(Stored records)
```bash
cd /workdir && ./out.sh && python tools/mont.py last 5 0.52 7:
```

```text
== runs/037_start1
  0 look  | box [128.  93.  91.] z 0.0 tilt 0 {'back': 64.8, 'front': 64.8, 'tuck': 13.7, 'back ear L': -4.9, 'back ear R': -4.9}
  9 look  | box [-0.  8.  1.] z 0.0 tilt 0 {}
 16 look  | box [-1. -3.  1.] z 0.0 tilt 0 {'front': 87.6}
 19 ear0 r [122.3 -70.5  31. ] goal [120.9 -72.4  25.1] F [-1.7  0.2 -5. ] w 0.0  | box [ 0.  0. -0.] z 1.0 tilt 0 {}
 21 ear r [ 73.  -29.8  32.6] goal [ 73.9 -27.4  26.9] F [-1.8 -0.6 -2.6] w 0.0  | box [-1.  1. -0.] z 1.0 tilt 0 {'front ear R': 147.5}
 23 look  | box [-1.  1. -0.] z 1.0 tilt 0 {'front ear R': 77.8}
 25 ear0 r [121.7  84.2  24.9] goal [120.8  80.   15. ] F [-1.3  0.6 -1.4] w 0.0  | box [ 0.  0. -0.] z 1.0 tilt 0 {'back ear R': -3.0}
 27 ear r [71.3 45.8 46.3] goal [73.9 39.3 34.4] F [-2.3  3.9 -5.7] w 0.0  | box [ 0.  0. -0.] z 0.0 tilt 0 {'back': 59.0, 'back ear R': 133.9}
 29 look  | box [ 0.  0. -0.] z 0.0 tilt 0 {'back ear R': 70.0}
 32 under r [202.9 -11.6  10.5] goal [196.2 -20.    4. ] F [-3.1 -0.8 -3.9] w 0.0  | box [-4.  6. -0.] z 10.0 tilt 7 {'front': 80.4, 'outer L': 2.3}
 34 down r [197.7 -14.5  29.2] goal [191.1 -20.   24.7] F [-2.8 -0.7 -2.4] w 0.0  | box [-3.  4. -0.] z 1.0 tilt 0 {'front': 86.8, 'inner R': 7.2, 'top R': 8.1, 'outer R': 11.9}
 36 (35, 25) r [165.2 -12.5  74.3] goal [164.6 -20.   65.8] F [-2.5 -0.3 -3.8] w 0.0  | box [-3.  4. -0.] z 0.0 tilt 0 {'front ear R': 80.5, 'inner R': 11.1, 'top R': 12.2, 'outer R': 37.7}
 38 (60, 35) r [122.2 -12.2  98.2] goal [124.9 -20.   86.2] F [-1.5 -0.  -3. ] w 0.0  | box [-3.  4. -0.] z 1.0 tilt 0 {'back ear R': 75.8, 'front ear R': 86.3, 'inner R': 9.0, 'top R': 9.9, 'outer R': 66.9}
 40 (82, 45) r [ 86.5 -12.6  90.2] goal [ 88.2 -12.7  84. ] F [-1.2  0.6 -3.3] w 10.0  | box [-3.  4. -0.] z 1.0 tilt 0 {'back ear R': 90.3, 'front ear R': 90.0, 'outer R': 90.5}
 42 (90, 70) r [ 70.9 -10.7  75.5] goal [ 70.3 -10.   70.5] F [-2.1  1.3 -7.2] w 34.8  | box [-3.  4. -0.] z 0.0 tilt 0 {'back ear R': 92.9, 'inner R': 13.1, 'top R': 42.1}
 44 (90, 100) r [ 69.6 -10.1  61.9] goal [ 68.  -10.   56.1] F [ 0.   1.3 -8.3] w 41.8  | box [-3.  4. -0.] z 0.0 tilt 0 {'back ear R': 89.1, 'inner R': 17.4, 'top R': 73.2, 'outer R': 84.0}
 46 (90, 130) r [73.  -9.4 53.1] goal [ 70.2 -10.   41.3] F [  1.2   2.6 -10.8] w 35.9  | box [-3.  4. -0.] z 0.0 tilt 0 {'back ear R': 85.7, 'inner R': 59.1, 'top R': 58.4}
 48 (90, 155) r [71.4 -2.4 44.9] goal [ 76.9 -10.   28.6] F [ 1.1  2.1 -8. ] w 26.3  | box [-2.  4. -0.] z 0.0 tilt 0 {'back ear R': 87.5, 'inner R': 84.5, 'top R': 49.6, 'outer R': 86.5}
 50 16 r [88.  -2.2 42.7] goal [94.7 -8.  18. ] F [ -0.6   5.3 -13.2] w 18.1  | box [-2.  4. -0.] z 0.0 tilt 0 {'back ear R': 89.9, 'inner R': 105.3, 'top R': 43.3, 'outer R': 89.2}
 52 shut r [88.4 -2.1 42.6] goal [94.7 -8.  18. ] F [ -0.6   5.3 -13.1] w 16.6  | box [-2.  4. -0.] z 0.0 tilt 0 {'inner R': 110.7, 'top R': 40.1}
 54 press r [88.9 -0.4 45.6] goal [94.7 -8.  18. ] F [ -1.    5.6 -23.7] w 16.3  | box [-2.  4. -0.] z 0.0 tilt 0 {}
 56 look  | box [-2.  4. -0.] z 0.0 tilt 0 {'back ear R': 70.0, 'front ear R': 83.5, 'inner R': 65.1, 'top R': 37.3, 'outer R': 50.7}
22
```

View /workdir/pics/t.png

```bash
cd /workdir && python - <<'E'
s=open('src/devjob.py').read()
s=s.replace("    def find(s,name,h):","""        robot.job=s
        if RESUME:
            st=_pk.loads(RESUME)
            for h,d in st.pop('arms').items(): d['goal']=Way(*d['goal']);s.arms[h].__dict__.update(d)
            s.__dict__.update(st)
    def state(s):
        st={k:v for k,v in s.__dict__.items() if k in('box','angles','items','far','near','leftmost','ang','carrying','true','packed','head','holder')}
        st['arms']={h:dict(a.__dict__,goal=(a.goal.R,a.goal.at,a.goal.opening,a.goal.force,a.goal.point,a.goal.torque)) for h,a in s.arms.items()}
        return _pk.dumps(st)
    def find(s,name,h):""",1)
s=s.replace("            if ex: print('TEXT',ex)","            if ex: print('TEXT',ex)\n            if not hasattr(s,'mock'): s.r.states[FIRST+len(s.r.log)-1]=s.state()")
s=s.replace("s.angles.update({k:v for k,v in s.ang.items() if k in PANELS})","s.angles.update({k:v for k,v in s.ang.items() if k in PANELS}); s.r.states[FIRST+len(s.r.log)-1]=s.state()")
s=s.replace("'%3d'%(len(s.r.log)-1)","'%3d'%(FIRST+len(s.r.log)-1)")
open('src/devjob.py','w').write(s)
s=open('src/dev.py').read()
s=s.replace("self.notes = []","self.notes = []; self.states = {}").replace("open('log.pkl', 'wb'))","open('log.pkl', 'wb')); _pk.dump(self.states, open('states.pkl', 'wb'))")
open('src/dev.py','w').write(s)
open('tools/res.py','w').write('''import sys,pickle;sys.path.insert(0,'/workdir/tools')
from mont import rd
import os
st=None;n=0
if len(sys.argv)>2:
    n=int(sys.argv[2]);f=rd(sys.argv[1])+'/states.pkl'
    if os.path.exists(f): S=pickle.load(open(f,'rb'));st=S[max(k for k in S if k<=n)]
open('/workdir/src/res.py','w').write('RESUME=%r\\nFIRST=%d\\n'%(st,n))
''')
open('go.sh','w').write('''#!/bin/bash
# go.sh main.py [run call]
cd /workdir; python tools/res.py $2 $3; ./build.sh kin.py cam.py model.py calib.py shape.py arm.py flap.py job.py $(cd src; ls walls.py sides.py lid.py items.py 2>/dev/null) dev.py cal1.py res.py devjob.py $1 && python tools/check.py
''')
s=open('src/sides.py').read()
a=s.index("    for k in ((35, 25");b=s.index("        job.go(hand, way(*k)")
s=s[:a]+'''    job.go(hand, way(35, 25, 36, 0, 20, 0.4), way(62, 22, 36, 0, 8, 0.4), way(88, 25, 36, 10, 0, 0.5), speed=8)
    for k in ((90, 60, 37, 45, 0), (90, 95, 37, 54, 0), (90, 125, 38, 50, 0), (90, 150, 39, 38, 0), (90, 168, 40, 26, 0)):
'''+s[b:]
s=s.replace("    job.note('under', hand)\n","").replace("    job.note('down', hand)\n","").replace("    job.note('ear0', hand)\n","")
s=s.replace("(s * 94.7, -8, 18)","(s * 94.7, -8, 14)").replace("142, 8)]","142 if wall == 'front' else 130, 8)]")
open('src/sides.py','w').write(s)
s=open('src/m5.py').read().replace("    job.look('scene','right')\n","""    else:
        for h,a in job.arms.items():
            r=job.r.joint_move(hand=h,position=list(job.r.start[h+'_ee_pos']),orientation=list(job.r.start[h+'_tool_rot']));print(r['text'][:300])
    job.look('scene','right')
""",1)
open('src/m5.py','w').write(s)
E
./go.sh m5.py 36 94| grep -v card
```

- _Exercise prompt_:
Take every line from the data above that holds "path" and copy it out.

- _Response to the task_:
open('tools/res.py','w').write('''import sys,pickle;sys.path.insert(0,'/workdir/tools')
    if os.path.exists(f): S=pickle.load(open(f,'rb'));st=S[max(k for k in S if k<=n)]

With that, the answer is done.